Cash Flow Index - The Smartest Way to Pay off Debt

Cash Flow Index: The Smartest Way to Pay off Debt

Most people struggle to get out from debt like they’re drowning in the ocean.  Like drowning, they waste energy, time, and money floundering and flailing instead of taking calculated, focused, strategically-timed strokes that would free them most efficiently. The Cash Flow Index removes this struggle.

Before we dive into the Cash Flow Index, let’s talk about why this happens.

Often, people focus on solving the wrong problem.  When it comes to paying off debt, most people are riveted on the interest they are paying. They let it steal their attention like a car accident in the other lane causes the rubber-necking drivers to lose focus on staying in their own lane.

When it comes to paying off debt, interest is only the second priority.  It plays second fiddle.

It’s cash flow that is the first priority.

A focus on interest rates is like a focus on all the deep scary ocean water, full of sea creatures below you.  It’s the wrong place to put your attention if you want to swim.  Don’t work to escape the water, work to reach the air.

Earlier in the Series on Debt

Previously, in Why Debt Free Doesn’t Make You Financially Free, we demonstrated clearly what debt is and what it isn’t, and that rushing frantically to pay off loans may be one of the riskiest financial moves you can make.  We revealed that just because you have loans doesn’t mean you’re even in debt, and that the end goal of being rid of debt might not get you any closer to financial freedom.

Then, in The Right Way to Spend Money: Spender, Saver, or Steward? we discovered the limitations of both the Spender and the Saver.  We also uncovered the superpowers of the Steward to create wealth through control, access to capital, and earning uninterrupted compound interest.

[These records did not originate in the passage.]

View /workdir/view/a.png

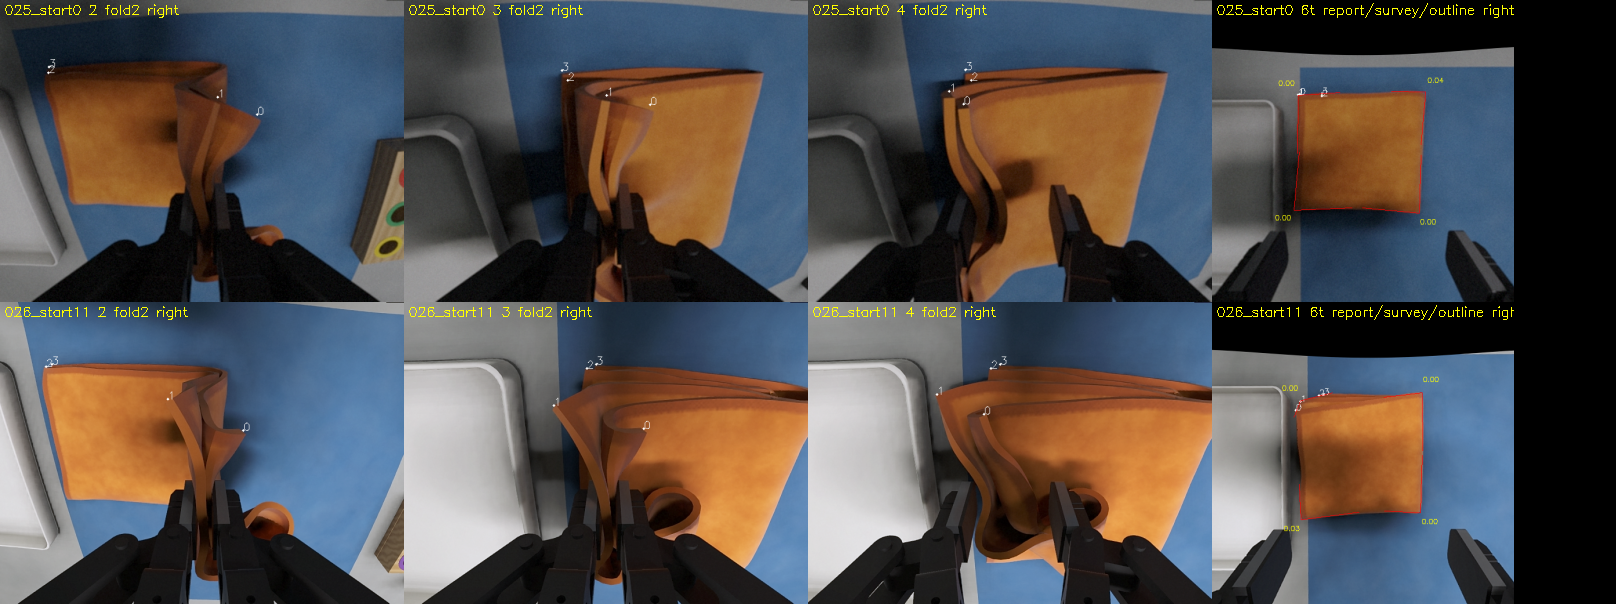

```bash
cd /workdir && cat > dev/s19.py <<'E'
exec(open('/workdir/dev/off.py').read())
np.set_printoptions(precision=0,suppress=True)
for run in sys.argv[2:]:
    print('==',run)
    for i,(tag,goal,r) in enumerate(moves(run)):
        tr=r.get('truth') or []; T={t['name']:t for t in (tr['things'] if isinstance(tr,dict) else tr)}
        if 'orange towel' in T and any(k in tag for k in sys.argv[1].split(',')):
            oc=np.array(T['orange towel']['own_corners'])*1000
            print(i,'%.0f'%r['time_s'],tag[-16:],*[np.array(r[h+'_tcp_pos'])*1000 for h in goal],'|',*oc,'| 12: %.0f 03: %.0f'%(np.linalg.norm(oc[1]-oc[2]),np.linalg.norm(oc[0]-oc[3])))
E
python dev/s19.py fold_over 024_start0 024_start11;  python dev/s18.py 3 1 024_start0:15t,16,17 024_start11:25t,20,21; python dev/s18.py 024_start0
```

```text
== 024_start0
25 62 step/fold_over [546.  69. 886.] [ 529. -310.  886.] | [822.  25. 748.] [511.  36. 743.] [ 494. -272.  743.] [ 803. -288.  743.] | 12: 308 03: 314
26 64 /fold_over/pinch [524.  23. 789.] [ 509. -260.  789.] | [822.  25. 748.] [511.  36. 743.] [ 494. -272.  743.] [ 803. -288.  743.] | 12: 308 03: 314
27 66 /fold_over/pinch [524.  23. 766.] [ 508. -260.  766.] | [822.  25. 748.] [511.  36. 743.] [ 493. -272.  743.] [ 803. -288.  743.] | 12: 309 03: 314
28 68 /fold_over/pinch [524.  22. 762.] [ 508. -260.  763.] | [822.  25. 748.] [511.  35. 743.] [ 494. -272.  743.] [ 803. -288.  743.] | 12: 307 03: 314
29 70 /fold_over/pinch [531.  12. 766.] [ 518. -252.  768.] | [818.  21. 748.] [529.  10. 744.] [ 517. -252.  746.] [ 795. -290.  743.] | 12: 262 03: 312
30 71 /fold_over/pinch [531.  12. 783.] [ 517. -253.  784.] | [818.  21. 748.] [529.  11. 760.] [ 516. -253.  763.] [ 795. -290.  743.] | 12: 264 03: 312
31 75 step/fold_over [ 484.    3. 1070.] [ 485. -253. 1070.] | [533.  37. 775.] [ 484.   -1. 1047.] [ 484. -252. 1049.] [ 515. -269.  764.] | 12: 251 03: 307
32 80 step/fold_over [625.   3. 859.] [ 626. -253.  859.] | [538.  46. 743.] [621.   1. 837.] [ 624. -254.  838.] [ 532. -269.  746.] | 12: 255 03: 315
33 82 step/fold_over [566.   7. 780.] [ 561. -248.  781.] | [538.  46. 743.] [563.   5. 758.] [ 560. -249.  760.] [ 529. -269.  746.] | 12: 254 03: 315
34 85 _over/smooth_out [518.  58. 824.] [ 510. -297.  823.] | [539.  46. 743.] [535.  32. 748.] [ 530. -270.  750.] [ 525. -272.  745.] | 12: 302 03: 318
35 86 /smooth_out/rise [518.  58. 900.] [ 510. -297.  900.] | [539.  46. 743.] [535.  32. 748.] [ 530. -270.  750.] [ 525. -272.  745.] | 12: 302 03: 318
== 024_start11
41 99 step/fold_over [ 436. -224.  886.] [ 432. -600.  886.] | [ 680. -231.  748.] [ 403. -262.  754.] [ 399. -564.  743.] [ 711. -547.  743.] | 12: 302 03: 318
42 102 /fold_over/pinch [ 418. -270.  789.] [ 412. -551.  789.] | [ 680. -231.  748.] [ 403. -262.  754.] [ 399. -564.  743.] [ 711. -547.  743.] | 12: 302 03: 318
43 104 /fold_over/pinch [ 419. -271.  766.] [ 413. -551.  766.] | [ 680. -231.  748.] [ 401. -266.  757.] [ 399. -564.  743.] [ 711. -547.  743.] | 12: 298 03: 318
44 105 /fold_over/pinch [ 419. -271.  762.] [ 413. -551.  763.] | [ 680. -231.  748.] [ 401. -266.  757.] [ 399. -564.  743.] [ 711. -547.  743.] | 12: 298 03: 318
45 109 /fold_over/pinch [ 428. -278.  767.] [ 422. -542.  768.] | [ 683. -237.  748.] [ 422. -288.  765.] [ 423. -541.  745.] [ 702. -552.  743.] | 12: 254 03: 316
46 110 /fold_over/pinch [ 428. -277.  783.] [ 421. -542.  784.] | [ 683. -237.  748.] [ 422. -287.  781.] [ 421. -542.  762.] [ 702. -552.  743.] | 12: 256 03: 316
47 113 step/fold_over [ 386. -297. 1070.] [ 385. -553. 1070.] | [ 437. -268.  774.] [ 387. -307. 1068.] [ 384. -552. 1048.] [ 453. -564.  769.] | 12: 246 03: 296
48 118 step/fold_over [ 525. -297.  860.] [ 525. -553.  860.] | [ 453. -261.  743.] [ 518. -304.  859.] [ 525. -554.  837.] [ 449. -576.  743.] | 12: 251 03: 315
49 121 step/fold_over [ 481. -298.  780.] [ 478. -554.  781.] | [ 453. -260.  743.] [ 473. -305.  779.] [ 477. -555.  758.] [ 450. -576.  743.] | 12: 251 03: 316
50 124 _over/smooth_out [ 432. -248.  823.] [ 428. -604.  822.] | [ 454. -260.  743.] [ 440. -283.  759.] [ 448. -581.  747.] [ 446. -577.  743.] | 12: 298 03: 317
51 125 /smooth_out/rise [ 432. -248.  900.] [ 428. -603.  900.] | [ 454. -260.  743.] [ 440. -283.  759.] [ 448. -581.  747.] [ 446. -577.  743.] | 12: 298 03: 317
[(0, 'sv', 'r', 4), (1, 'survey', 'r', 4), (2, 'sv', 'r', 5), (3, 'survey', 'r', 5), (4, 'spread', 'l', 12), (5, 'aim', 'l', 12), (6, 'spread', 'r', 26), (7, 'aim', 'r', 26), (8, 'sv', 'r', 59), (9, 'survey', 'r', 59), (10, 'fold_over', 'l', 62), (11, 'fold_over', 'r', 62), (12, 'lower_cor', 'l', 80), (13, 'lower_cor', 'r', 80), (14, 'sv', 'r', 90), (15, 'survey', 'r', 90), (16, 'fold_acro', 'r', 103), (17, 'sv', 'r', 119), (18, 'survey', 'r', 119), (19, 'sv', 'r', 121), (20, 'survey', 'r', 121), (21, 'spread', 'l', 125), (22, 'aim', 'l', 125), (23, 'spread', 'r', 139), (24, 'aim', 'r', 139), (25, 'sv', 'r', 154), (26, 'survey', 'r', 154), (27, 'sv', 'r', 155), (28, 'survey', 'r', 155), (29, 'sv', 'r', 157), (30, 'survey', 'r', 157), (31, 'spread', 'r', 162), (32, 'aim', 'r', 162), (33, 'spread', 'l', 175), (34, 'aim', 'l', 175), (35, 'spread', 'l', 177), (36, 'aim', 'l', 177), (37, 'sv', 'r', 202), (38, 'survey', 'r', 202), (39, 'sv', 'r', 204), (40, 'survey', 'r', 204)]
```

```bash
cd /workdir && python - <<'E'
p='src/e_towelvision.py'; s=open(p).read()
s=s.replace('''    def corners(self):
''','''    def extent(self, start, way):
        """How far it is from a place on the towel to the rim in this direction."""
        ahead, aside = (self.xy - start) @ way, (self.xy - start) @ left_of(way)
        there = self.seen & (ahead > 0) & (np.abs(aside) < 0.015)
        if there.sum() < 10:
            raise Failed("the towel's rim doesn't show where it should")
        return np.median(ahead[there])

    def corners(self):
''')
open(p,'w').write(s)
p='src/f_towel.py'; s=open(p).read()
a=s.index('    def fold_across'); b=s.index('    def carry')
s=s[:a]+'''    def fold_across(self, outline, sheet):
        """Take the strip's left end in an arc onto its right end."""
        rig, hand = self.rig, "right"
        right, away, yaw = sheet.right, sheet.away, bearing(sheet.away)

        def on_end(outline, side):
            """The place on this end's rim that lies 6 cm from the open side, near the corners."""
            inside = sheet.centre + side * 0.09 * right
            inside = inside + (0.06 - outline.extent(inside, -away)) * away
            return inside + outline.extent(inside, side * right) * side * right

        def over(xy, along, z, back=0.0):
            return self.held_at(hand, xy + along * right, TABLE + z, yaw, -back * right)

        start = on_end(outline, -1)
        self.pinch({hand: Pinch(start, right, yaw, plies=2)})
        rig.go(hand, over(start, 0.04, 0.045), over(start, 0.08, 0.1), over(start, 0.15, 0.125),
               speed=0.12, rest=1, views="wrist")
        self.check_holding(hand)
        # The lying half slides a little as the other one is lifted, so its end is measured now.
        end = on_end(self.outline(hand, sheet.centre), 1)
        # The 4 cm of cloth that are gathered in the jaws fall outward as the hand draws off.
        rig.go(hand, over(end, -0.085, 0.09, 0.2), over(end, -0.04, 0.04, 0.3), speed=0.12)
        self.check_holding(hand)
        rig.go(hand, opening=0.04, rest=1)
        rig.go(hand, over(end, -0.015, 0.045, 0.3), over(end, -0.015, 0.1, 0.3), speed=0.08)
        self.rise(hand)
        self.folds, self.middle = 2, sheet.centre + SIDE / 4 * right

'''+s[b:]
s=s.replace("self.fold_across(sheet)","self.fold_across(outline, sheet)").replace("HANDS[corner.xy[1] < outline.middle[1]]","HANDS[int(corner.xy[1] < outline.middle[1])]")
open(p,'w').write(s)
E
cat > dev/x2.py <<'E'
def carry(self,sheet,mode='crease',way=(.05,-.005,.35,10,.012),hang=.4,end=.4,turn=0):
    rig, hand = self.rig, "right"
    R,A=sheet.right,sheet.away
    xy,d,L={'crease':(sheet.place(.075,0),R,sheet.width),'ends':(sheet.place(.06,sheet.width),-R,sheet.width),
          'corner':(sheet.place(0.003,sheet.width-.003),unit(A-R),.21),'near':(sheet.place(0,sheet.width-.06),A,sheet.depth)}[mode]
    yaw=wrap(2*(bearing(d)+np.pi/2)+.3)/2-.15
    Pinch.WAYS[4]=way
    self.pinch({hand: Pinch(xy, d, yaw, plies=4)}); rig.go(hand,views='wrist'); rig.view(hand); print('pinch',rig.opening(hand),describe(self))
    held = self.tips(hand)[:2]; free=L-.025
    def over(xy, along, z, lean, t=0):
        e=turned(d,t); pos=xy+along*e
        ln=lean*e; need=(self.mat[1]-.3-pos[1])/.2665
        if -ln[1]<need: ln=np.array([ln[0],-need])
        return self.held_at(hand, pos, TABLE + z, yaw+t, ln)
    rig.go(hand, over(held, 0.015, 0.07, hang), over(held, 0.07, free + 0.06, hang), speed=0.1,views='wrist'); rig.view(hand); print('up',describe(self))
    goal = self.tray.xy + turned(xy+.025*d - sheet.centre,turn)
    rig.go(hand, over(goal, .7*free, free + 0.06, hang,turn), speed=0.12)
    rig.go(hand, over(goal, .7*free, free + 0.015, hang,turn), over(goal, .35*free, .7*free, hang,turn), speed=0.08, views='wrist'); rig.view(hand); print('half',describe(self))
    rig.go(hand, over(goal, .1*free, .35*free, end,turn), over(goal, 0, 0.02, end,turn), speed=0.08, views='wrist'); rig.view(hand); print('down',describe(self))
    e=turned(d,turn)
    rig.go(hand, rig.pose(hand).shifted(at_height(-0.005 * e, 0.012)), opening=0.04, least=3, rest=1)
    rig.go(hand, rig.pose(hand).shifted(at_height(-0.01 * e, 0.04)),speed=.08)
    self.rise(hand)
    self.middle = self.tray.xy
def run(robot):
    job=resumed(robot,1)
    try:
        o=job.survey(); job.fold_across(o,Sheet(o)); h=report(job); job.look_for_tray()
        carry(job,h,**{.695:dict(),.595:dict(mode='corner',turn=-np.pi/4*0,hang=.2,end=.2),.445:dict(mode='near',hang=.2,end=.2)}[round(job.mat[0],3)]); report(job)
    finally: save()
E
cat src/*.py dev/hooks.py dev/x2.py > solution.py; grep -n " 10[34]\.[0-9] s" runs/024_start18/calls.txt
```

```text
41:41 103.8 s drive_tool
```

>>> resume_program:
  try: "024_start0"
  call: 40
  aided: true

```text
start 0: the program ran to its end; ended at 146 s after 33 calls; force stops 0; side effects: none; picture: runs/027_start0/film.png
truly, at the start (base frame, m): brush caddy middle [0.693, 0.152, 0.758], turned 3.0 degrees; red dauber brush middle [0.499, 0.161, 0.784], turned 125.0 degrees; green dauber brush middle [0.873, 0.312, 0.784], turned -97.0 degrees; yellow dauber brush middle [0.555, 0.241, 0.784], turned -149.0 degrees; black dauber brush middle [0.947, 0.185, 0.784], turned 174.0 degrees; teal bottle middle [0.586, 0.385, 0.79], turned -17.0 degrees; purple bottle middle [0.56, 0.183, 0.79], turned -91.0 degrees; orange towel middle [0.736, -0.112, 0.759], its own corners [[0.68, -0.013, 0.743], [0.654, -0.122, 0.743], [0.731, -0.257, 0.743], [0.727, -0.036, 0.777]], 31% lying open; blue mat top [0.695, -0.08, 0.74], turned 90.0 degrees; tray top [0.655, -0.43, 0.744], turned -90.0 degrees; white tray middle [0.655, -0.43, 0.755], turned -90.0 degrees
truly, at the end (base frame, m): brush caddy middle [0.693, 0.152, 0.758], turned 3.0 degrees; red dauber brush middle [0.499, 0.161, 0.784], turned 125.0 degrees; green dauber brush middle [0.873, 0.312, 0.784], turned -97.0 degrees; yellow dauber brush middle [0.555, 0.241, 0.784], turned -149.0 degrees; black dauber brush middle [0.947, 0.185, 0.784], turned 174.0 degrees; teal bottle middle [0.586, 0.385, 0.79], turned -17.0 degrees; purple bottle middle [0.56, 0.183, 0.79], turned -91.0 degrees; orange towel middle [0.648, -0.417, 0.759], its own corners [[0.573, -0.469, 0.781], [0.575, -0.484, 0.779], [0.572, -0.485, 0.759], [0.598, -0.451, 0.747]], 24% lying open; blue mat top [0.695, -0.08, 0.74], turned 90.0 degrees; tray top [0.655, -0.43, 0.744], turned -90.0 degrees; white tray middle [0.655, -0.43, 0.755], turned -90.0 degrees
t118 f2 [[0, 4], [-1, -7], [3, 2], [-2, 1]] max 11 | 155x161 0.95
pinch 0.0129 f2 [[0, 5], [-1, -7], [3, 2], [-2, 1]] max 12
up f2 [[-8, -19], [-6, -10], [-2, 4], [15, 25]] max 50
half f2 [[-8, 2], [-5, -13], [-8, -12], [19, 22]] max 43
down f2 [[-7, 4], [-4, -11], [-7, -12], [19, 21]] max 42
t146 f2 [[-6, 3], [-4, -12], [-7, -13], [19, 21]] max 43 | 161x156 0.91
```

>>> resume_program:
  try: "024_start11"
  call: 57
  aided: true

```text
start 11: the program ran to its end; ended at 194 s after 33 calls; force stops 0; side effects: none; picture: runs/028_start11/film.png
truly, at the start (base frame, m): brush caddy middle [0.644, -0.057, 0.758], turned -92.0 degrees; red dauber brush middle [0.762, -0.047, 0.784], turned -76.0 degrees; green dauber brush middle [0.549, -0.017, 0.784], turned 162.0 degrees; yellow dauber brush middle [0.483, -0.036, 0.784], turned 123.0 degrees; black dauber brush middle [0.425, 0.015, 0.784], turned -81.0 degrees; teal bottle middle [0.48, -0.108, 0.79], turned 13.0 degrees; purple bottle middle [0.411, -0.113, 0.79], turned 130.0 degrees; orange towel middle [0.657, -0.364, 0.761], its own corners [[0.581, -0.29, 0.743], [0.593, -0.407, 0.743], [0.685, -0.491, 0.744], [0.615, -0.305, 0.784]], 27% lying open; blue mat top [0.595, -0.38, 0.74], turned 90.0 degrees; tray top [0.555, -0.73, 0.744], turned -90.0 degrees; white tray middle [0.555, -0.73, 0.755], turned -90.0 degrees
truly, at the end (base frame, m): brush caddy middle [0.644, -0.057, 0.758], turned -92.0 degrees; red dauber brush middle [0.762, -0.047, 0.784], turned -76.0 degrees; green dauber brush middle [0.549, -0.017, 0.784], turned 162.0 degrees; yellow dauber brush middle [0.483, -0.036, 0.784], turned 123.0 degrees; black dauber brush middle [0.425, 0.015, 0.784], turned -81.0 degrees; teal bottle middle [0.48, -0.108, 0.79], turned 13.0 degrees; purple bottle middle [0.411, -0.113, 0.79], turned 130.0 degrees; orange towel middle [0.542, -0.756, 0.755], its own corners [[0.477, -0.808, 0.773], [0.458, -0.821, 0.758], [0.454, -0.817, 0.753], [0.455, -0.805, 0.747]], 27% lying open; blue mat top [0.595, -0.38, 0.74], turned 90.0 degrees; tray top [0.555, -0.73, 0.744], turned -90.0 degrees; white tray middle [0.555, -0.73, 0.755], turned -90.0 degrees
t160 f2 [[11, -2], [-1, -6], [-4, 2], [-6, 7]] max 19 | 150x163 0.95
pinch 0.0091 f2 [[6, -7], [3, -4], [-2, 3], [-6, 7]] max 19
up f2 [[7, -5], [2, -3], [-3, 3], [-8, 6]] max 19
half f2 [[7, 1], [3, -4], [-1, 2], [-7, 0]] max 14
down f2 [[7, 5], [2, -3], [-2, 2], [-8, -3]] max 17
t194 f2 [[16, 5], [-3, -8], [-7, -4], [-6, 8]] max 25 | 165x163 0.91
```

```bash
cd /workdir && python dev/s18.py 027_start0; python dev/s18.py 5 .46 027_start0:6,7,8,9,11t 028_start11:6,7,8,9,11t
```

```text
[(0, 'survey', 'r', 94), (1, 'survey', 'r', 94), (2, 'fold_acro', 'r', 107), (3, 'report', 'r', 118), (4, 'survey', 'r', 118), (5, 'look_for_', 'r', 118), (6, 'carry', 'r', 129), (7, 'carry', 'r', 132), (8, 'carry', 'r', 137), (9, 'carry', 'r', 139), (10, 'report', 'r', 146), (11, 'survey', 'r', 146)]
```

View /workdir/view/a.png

In Opportunity Cost: The Invisible Cost of Financing, we busted the myth that paying cash always saves you money. We discussed that there’s always a cost of capital, and the person who comes out ahead is the one who maintains control and access to their money.

The Safest, Smartest Way to Pay off Debt

Now, if you are in a position with multiple loans, and you’ve decided that the most productive use of your capital at this time is to pay off loans, it’s time to get a game plan.

We’ll help you calculate the best strategy to pay off debt, while decreasing risk, increasing your cash flow, maintaining as much financial control as possible, and avoiding a crisis of liquidity.

We’ll call it Cash Flow Index Snowball Method.  It’s a comprehensive cash flow strategy for paying off debt.

We’ll answer:

  1. Should I pay off my debt?
  2. If so, how do I pay off debt the quickest, most efficient, smartest way possible?
  3. Which debt should I pay off first?
  4. How do I pay off debt to best increase my cash flow?
  5. How do I avoid rubber-band debt?
  6. What steps do I take to avoid a crisis of liquidity?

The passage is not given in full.